TOMORROW (Friday, April 29), the Manila Times will present another in our series of online forums, this one entitled, “Boost the Power of Future Stakeholders.” The forum will focus on developments and opportunities in renewable energy for consumers, producers, investors and the economy as a whole, and can be viewed live on the Manila Times' Facebook, YouTube and DailyMotion pages beginning at 10 a.m.
The forum comes at a particularly significant moment for the Philippines. The national election that will be held in just over a week's time is naturally consuming much of our attention, as it will almost certainly lead to big changes in many government policies, with energy being rather high on that list for a variety of reasons. At the same time, the country is, unfortunately, also entering its annual period in which electricity can be expected to be in short supply, with all the difficulties that implies even under the best of circumstances.
In addition, all of this is happening at a time when the economy, though not in dire straits by any means, is nevertheless in a bit of a delicate condition due to inflation pressures, the lingering effects of the Covid-19 pandemic, and the unavoidable uncertainty about what a change in government might bring. Finally, there is the critical need to mitigate and adapt to climate change effects, which can be expected to become progressively more immediate and severe as time passes.

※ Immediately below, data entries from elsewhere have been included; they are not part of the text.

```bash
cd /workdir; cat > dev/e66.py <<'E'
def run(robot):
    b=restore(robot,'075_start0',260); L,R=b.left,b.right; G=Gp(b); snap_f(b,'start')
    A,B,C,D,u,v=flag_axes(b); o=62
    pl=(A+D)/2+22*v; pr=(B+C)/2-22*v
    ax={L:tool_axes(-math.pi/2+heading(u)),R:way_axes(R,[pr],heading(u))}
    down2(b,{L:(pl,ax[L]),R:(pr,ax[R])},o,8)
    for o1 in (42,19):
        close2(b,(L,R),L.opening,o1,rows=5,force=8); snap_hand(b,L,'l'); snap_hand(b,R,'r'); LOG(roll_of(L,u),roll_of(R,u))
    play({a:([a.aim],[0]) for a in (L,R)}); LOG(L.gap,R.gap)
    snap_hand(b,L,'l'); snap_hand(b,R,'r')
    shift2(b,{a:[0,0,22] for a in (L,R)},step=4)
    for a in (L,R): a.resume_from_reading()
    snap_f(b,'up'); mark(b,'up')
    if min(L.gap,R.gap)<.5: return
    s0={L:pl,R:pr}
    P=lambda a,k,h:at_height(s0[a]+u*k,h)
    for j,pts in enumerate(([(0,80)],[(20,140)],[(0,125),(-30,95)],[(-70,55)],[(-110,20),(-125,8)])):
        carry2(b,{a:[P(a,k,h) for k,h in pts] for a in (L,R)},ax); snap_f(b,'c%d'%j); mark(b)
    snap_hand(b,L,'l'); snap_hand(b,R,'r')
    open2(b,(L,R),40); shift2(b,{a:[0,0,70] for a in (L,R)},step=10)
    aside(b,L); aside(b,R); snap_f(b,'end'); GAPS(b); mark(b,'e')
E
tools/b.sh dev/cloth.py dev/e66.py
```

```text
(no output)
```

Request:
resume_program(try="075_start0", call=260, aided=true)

With these various factors in mind, it is an interesting and welcome coincidence that the International Renewable Energy Agency (Irena) just last week released its annual report on global renewable energy (RE) for the year 2021. The report revealed several encouraging and somewhat unexpected developments.
First, of the approximately 3,783 gigawatts (GW) of electricity capacity added in 2021 worldwide, 3,064 GW, or 81 percent, was in various forms of RE, with 88 percent of that being solar and wind power. Most of the development, about 60 percent of the total, is taking place in Asia, led by China, but with significant RE expansion in India, Japan, South Korea and Indonesia as well.
The comparatively low cost and rapid development time of these forms of RE compared to conventional fossil fuel or nuclear energy makes them an attractive solution for countries that need energy quickly.
Investor interest has likewise been growing over the past few years, but 2021 seemed to represent a tipping point; the rapid growth of investment in RE projects, while investment in conventional fossil fuel generation was almost flat, is a clear signal that investors now consider RE the preferable, more productive investment.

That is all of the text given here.